On the night of San Silvestro, known to most of the world as New Year’s Eve, it’s an Italian tradition that the table spread includes oysters. And you might not know it, but these prized molluscs were not only known and loved back in prehistoric times; they have long been a fundamental element of the Mediterranean diet, and indeed of coastal diets the world over, in Asia especially.
The famous archaeologist Heinrich Schliemann, known to the world as the unearther of Troy, found some enormous piles of oyster shells during his excavations at Mycenae, suggesting that they were crucial in the Greek cuisine of more than two thousand years ago.

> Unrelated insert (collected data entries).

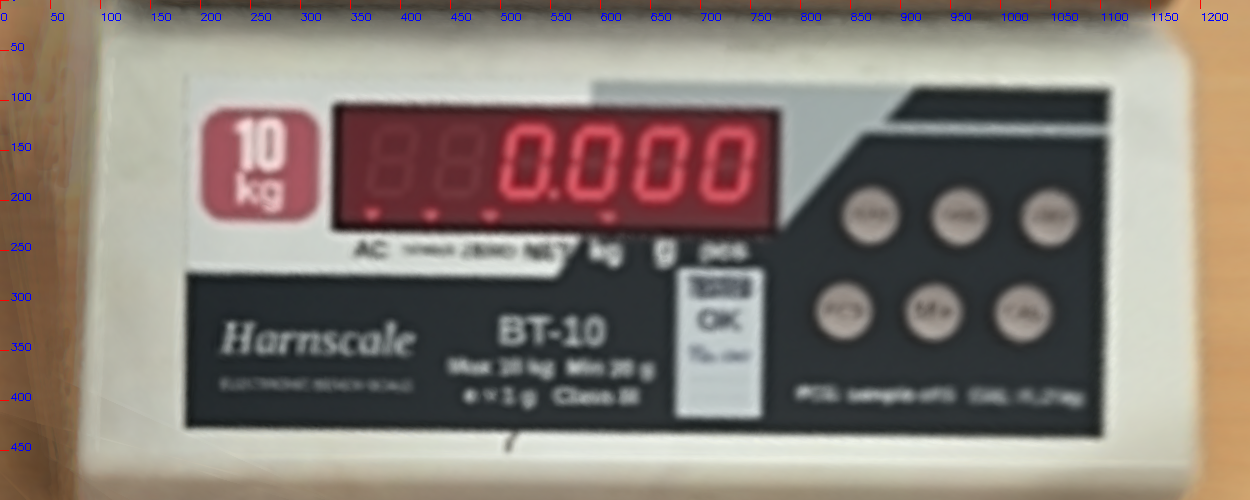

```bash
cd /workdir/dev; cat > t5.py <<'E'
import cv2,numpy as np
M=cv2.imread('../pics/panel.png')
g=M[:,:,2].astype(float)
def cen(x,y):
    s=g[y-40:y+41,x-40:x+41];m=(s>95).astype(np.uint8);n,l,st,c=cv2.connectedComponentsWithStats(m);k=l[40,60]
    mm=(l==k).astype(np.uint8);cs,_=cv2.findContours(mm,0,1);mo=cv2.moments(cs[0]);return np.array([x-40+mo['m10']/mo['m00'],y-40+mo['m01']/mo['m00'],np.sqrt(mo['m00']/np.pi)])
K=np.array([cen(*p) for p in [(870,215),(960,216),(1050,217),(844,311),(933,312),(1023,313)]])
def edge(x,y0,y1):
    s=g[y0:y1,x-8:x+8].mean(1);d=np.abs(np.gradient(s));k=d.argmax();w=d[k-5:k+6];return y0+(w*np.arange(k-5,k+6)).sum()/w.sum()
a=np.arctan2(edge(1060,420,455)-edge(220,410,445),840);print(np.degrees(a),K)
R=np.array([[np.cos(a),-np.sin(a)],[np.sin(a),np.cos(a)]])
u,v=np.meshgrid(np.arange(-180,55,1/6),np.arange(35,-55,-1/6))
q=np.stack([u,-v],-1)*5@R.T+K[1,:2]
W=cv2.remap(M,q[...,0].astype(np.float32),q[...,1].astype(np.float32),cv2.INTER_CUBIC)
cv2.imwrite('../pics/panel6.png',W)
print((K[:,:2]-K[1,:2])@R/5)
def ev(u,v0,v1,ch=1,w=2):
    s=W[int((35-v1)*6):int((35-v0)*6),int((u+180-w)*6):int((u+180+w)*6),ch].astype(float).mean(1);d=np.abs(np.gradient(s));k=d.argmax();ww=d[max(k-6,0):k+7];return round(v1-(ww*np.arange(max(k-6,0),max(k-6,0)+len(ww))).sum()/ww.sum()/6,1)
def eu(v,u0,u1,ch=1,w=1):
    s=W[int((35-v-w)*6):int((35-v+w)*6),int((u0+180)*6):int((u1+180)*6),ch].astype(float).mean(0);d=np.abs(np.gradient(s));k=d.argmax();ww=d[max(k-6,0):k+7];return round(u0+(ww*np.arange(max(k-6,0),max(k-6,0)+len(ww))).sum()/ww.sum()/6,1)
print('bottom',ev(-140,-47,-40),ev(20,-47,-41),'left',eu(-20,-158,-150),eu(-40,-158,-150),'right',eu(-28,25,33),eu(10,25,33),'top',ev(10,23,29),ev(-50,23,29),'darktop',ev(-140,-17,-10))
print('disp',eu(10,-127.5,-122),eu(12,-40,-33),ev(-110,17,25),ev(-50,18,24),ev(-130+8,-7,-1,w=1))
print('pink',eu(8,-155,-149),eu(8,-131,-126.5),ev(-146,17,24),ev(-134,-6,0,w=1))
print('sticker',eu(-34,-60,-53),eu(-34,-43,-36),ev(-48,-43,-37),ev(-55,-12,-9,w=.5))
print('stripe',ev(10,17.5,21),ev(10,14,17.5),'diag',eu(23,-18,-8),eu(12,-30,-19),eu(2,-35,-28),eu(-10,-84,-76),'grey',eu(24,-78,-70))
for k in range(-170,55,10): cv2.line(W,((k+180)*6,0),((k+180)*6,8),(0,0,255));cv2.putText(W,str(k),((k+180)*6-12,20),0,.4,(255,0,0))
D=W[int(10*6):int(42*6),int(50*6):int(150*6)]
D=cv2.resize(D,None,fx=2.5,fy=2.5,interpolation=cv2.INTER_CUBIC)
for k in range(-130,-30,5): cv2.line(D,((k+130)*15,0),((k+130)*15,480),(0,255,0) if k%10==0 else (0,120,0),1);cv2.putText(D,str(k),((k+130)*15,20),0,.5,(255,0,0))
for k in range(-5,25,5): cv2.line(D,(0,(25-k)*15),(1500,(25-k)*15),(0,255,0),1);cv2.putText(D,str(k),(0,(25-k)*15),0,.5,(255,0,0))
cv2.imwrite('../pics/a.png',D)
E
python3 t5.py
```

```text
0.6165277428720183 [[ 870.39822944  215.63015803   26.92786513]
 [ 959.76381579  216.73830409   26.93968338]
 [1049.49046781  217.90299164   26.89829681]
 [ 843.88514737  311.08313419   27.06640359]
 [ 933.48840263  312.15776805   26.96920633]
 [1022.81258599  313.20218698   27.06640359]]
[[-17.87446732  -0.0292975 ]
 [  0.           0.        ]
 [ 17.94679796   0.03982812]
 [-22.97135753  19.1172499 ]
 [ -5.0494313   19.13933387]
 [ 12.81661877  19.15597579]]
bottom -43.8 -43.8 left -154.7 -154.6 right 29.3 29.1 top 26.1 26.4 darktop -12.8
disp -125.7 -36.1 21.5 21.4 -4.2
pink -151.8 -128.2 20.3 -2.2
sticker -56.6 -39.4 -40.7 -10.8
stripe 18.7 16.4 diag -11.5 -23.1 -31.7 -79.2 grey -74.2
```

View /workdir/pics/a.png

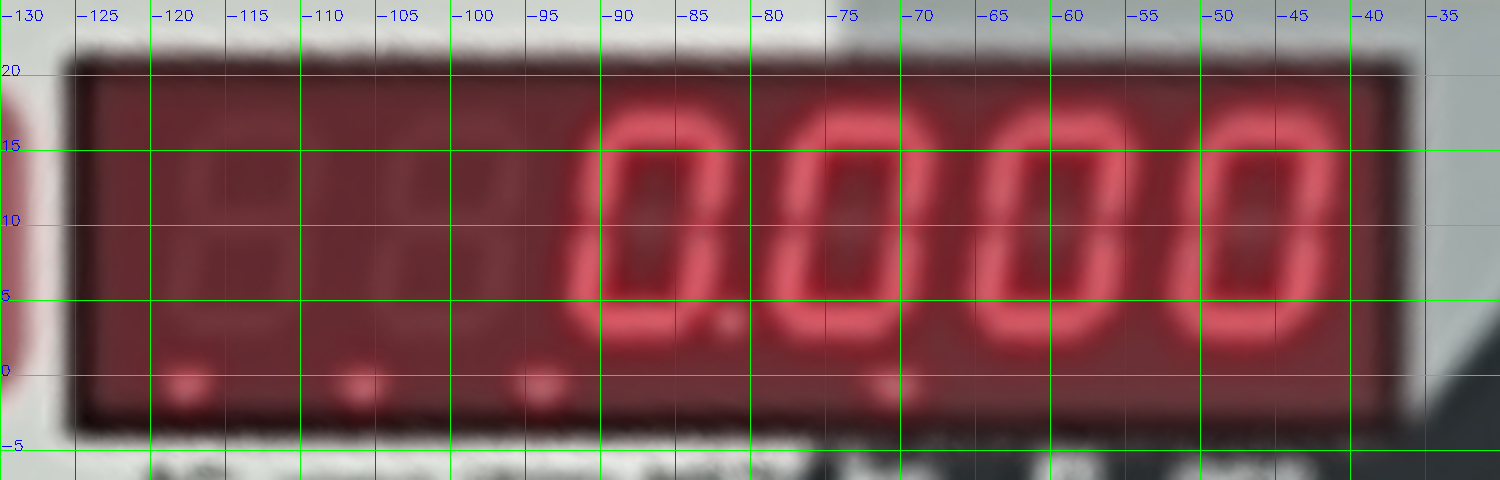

You can see why: when you consider that oysters are fairly easy to catch and open, and simple to prepare, it makes sense that they were an everyday staple.
It was the ancient Romans who turned that everyday staple into the luxury (not to say lusty) product that we know today. When they weren’t locking horns with some enemy, they were throwing themselves into immense, table-groaning blow-outs, of the kind described by Petronius in his Satyricon. Again, one has to marvel at the Romans’ genius for logistics. It has long been known that oyster farming flourished on the French coasts at the time, but there is also evidence that the Romans imported oysters from as far afield as Britain, and we have to wonder how they managed to keep them fresh, even alive, on those long and painstaking voyages.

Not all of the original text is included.